汽车“呼哧呼哧”地爬到半山腰,天地间已是迷蒙一片。雪还在下,刚落下的雪花和结着细冰的公路融为一体,使得冰层又厚了一分。大团大团的云雾擦着呲牙咧嘴的乱石往峡谷滑去,山脚下几辆汽车像甲壳虫一样困难地蠕动。这里是通往日月山的盘山公路。   

这是1995年1月,离春节只有十几天了。当时我任工人日报社机动记者,听说青海玉树发生百年不遇雪灾,心中一动,一张机票把自己派到了西宁。工人日报青海站站长蒙景辉兄已经在那里等我。

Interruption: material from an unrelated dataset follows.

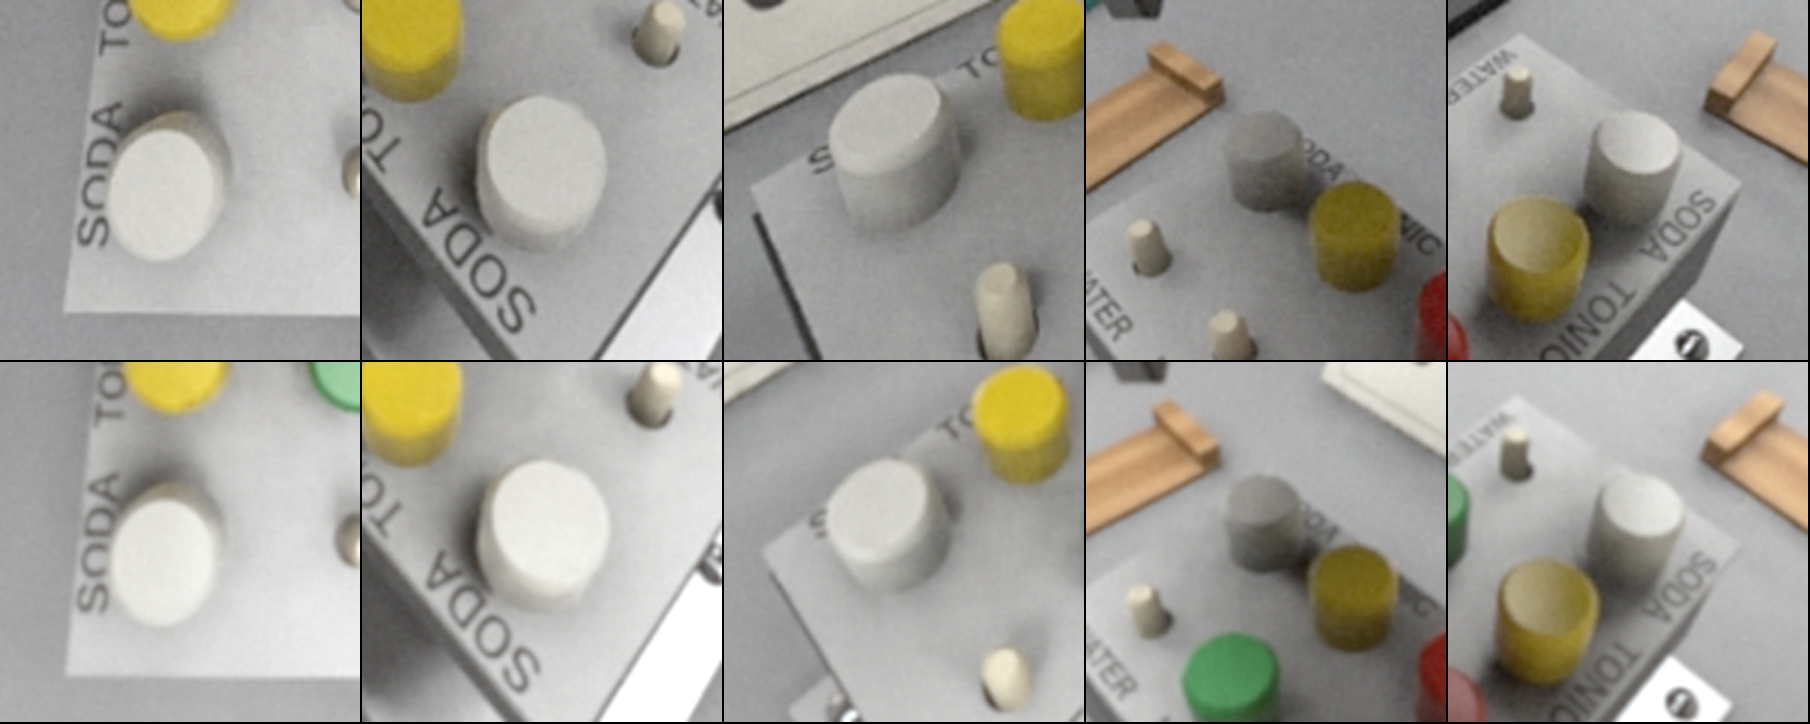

和往常一样,景辉兄想找一辆车送我们下乡。可是临近春节,又是去玉树,几个单位都托词拒绝。无奈,只好去坐长途车。因为大雪封山,长途车也停了。我只好在西宁住下,天天打探消息。到第四天,雪小了些,得知有一班车要开行。我们早早来到车站,院子里已密密麻麻挤满了回乡的藏民,还有几个要去玉树公干的汉人。像我们这样的外地人,恐怕绝无仅二。

已到了发车时间,因为藏民们携带的行李太多,在车顶上垒出一米多高,头重脚轻,司机拒绝开车,气咻咻地蹲在墙根下抽烟。对峙中,有些人等不及,又怕危险,就拿下行李走人。等到下午4点多,司机突然站起来,把烟头朝地上一扔,说了声“走”!于是大家蜂拥而上,我们也被裹挟着上了车。

车出西宁不远,便是海拔4000多米的日月山。雪下得更紧,天地间一切都被遮掩,只剩下这座庞大的雪山,顶天立地耸立在眼前。

快到山顶,高海拔加上结冰的路面,汽车终于爬不动了。司机让乘客下车推车。这次大家很听话,因为不听话也没办法。我和藏民们一样,把住车的一边,头也不抬使劲推。不知道推了多远,只看到结冰的路面在脚下向后滑去。

“呜哇——”听到身边的藏民们一片欢呼,原来车已经被推到山顶。雪到这时却停了。我站在山口努力向西望,希望能远眺青海湖,可是天空仍是翻滚着的阴云。

 

(二)

 

下山路上,因为刚刚合力推车结下了友谊,车里的气氛活泼了很多。于是我知道我左边的汉人是玉树地委的干部,去西宁出差后回乡;右边的藏女是玉树人,在西宁做生意;前排一位有着乌黑眼睛的姑娘,爸妈都是援藏干部,在西宁读书,回家过春节。他们得知我从北京赶来报道雪灾,都瞪大眼睛流露出不可思议的表情。前排一个藏人伸手捏了捏我穿的羽绒服,用生硬的汉话说:“穿这点衣服还想上玉树?”于是车里一片惊叹声。不知从哪里传来一件羊皮藏袍,那羊毛已经脏成灰黑色,结成一缕一缕,一股羊膻味扑鼻而来。我犹豫了一下,还是把它裹在身上。能感觉衣服里子上还有体温,一定是车上的某位刚脱下来的,心里小小感动了一下。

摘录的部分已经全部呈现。